Still they come. Beasts with glittering razor-teeth. Slavering devils with horns. Eyeless white larvae swarming inside her mattress. The worst are the ogres with skeleton limbs that come scuttling down the corridor; they tear open the compartment door, climb the walls, and chew through the ceiling. Konstance clings to her berth as her mother is sucked out into the void; she tries to blink but her eyes are boiling; she tries to scream but her tongue has turned to ice.

* * *

“Where,” Mother asks Sybil, “does she get it? I thought we were selected for higher cognitive reasoning? I thought we were supposed to have suppressed imaginative faculties.”

Sybil says, Sometimes genetics surprise us.

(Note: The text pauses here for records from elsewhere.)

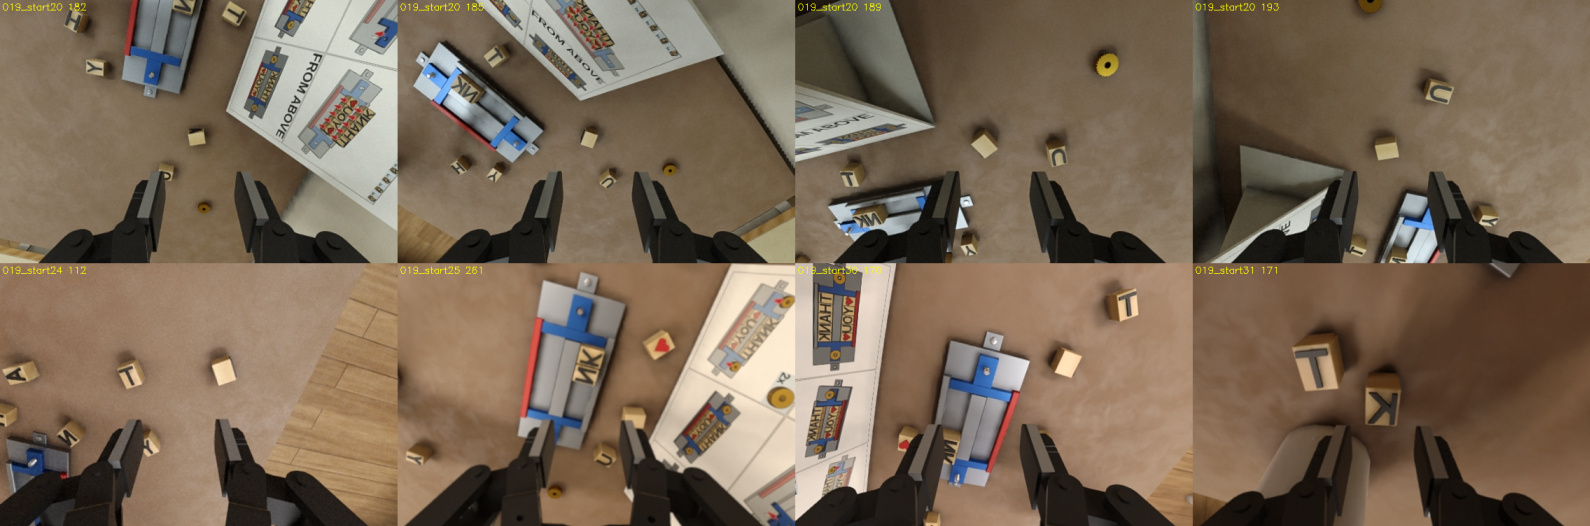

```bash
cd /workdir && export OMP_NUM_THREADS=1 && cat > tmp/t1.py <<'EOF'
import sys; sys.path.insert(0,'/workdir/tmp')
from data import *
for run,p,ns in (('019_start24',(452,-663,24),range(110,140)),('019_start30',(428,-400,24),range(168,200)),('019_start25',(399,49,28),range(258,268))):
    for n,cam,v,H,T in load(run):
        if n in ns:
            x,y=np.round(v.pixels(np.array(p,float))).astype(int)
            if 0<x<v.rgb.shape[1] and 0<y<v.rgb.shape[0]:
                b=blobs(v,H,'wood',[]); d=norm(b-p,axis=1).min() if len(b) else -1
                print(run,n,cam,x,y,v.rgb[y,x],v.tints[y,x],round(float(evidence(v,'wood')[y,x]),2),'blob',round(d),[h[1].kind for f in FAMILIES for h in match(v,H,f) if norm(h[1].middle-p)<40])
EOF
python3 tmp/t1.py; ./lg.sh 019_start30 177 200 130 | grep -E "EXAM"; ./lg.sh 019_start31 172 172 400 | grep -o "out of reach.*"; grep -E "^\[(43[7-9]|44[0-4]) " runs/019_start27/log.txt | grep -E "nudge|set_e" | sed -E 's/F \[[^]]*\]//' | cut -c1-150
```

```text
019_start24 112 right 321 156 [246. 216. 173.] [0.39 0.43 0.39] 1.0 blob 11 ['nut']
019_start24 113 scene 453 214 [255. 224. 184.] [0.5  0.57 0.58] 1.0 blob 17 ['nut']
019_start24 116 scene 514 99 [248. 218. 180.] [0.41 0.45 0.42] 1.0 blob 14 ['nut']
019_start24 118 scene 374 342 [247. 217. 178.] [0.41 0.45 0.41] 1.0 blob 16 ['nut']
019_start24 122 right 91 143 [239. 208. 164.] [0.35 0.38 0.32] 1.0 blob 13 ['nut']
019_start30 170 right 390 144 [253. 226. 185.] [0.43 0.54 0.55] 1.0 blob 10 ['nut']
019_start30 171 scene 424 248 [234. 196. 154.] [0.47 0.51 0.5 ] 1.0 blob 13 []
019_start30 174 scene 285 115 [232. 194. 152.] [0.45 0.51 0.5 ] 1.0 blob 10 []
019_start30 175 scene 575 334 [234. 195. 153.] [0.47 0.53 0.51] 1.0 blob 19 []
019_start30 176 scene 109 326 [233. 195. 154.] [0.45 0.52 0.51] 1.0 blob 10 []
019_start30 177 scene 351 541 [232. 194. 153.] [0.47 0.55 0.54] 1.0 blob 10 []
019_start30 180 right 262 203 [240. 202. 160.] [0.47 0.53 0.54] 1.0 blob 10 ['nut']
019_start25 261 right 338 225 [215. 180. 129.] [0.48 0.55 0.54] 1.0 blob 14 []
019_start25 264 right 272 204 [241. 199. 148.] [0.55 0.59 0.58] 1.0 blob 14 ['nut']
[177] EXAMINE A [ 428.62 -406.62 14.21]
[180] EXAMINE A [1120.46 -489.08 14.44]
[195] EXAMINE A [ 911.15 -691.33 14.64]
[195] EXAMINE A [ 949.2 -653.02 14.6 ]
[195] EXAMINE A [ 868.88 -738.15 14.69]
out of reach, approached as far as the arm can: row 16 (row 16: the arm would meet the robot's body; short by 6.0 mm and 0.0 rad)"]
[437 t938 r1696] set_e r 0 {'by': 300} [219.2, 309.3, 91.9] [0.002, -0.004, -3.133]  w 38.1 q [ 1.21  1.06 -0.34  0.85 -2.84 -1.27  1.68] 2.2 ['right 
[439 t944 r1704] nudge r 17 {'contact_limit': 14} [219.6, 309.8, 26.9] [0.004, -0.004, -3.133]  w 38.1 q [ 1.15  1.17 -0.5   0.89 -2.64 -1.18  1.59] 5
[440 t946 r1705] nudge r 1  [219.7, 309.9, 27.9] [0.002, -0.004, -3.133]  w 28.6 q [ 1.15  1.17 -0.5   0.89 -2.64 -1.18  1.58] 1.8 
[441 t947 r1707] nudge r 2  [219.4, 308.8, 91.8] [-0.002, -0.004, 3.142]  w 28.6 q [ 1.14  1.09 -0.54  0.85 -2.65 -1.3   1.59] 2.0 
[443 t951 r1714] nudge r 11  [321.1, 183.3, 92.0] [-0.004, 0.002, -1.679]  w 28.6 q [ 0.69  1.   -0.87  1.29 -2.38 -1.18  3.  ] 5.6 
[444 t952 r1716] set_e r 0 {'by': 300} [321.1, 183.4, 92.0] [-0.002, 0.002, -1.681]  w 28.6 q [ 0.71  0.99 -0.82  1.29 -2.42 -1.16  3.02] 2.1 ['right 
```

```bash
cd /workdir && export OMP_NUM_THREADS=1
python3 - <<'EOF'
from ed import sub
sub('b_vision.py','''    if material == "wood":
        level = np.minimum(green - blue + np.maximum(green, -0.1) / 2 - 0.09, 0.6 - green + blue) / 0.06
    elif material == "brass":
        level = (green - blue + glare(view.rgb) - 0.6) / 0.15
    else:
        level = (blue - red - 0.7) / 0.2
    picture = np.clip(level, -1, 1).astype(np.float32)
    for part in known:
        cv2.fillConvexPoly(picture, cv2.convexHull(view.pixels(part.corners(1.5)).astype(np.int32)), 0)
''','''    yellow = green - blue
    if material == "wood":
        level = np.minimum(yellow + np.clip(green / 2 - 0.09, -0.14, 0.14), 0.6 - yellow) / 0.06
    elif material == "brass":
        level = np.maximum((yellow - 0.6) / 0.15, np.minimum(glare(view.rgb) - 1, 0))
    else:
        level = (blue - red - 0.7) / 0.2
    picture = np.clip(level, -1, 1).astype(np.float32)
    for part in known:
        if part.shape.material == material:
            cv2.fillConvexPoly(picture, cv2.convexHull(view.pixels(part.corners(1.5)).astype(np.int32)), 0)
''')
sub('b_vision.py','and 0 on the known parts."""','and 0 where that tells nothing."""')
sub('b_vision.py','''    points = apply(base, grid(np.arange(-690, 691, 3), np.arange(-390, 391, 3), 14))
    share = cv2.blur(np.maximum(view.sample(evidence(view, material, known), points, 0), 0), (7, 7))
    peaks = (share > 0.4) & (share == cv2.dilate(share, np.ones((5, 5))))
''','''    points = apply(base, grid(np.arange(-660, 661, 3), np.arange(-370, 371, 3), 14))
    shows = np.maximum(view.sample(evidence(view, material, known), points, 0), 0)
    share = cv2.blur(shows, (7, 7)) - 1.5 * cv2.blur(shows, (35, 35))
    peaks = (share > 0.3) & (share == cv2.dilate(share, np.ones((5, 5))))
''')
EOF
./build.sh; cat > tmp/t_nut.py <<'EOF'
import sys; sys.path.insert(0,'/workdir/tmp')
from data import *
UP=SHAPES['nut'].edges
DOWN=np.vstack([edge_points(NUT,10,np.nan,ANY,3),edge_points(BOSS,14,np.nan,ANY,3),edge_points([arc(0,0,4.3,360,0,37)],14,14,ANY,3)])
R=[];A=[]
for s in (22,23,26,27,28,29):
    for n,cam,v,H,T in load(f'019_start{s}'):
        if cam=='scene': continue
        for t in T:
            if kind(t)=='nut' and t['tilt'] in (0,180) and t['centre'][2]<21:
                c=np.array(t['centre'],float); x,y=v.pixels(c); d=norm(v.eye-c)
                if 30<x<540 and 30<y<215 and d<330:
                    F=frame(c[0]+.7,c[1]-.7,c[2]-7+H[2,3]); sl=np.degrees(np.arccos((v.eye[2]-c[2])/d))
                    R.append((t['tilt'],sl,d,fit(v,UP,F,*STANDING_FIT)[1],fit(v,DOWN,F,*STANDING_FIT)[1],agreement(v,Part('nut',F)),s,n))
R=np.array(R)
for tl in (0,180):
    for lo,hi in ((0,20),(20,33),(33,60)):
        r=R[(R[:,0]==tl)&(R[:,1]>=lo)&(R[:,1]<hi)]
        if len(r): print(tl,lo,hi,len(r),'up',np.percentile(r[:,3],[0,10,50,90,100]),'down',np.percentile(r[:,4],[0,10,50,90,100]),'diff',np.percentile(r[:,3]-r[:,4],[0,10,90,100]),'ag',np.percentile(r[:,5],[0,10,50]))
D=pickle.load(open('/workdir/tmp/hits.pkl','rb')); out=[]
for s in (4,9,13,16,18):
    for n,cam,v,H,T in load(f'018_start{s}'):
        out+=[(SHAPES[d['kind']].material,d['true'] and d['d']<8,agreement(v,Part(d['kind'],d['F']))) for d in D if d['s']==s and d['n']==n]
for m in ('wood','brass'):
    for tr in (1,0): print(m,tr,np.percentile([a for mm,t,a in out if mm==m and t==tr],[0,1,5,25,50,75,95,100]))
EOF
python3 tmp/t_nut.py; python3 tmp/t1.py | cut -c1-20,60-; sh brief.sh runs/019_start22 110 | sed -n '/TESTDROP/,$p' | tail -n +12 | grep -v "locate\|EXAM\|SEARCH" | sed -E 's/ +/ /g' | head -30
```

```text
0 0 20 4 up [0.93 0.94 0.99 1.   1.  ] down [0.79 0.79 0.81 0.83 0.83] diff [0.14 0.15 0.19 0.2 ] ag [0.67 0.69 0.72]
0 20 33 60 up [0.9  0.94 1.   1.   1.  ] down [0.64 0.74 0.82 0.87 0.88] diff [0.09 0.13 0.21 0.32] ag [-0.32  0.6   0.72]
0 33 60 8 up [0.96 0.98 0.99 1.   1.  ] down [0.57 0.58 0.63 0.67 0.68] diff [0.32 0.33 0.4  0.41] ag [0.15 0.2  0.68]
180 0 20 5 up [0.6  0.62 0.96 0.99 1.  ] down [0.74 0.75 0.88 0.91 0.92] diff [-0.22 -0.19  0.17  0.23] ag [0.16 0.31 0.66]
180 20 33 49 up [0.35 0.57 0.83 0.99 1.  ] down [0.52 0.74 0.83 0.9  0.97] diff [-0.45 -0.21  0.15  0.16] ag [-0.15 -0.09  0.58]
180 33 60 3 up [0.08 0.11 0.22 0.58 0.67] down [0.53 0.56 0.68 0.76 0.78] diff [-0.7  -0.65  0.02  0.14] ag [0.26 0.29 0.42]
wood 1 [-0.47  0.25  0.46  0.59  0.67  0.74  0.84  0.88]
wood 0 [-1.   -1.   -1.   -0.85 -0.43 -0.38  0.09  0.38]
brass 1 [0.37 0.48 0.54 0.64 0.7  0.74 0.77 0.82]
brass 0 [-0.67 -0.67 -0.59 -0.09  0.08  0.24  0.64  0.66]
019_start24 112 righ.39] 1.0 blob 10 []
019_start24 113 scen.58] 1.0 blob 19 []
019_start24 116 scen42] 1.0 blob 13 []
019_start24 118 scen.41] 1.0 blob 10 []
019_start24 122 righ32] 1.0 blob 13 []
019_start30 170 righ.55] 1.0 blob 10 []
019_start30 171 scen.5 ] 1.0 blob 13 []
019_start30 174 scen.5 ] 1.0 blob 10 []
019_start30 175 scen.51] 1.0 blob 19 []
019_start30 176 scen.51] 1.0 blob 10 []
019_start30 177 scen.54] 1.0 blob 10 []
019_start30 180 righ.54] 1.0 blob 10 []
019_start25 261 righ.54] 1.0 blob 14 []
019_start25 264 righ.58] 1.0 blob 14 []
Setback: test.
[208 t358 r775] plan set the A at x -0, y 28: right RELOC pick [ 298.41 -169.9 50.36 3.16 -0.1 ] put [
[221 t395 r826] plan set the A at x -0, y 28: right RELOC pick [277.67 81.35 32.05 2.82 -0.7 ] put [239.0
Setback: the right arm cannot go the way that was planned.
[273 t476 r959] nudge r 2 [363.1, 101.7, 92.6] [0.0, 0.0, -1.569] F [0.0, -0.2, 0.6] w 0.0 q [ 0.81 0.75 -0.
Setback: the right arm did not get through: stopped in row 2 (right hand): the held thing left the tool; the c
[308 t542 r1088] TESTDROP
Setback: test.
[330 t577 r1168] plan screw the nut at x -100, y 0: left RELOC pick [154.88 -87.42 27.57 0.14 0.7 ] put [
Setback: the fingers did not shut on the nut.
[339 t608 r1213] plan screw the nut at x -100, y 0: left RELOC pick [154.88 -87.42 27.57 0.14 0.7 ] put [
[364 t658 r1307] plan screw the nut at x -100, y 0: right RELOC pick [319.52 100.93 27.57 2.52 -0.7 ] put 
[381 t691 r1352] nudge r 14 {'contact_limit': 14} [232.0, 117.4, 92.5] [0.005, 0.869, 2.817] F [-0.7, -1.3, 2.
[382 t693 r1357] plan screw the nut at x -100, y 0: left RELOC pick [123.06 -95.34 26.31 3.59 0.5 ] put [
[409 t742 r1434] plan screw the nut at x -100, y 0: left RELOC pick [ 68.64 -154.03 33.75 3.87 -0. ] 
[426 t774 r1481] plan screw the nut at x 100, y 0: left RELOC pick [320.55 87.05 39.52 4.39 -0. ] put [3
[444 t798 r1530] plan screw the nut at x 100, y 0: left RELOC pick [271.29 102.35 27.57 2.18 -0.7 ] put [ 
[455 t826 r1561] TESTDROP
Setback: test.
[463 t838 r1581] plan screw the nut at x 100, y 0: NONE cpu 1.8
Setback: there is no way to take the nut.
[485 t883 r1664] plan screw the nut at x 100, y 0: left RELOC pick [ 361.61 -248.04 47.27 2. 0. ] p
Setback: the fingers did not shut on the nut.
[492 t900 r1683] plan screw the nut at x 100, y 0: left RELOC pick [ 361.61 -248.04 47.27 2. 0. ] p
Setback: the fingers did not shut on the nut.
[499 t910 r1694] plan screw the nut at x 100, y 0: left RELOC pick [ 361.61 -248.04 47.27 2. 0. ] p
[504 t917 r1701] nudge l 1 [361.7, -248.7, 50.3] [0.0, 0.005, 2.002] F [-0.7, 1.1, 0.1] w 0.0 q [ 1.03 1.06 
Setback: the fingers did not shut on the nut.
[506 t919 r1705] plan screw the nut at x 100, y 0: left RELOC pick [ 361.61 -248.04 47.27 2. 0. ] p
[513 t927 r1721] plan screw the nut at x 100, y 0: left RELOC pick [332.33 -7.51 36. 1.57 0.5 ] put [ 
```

Father says, “Thank goodness for that.”

Sybil says, She’ll outgrow it.

* * *

She’s seven and three-quarters. DayLight dims and Mother takes her SleepDrop and Konstance climbs into her berth. She holds her eyes open with her fingertips. Counts from zero to one hundred. Back to zero again.

“Mother?”

No response.

She slips down the ladder, past her sleeping mother, and out the door, blanket trailing behind. In the Commissary two grown-ups walk on Perambulators, Vizers over their eyes, tomorrow’s schedule flickering in the air behind them—DayLight 110 Tai Chi in Library Atrium, DayLight 130 Bioengineering Meeting. She whispers down the corridor in her socks, past Lavatories 2 and 3, past the closed doors of a half-dozen compartments, and stops outside the door with the glowing edges marked Farm 4.

Inside, the air smells of herbs and chlorophyll. Grow lights blaze at thirty different levels on a hundred different racks, and plants fill the room all the way to the ceiling: rice here, kale there, bok choi growing next to arugula, parsley above watercress above potatoes. She waits for her eyes to adjust to the glare, then spots her father on his stepladder fifteen feet away, entwined in drip tubes, his head in the lettuces.

Konstance is old enough to understand that Father’s farm is unlike the other three: those spaces are tidy and systematic, while Farm 4 is a tangle of wires and sensors, grow-racks skewed at every angle, individual trays crowded with different species, creeping thyme beside radishes beside carrots. Long white hairs sprout from Father’s ears; he’s at least two decades older than the other children’s fathers; he’s always growing inedible flowers just to see what they look like and muttering in his funny accent about compost tea. He claims he can taste whether a lettuce has lived a happy life; he says one sniff of a properly grown chickpea can whisk him three zillion kilometers back to the fields he grew up in Scheria.

She picks her way to him and pokes his foot. He raises his eyeshade and smiles. “Hi, kid.”

Bits of soil show against the silver of his beard; there are leaves in his hair. He descends his ladder and wraps her blanket around her shoulders and guides her to where the steel handles of thirty refrigerated drawers protrude from the far wall.

“Now,” he says, “what’s a seed?”

“A seed is a little sleeping plant, a container to protect the little sleeping plant, and a meal for the little sleeping plant when it wakes up.”

“Very good, Konstance. Who would you like to wake up tonight?”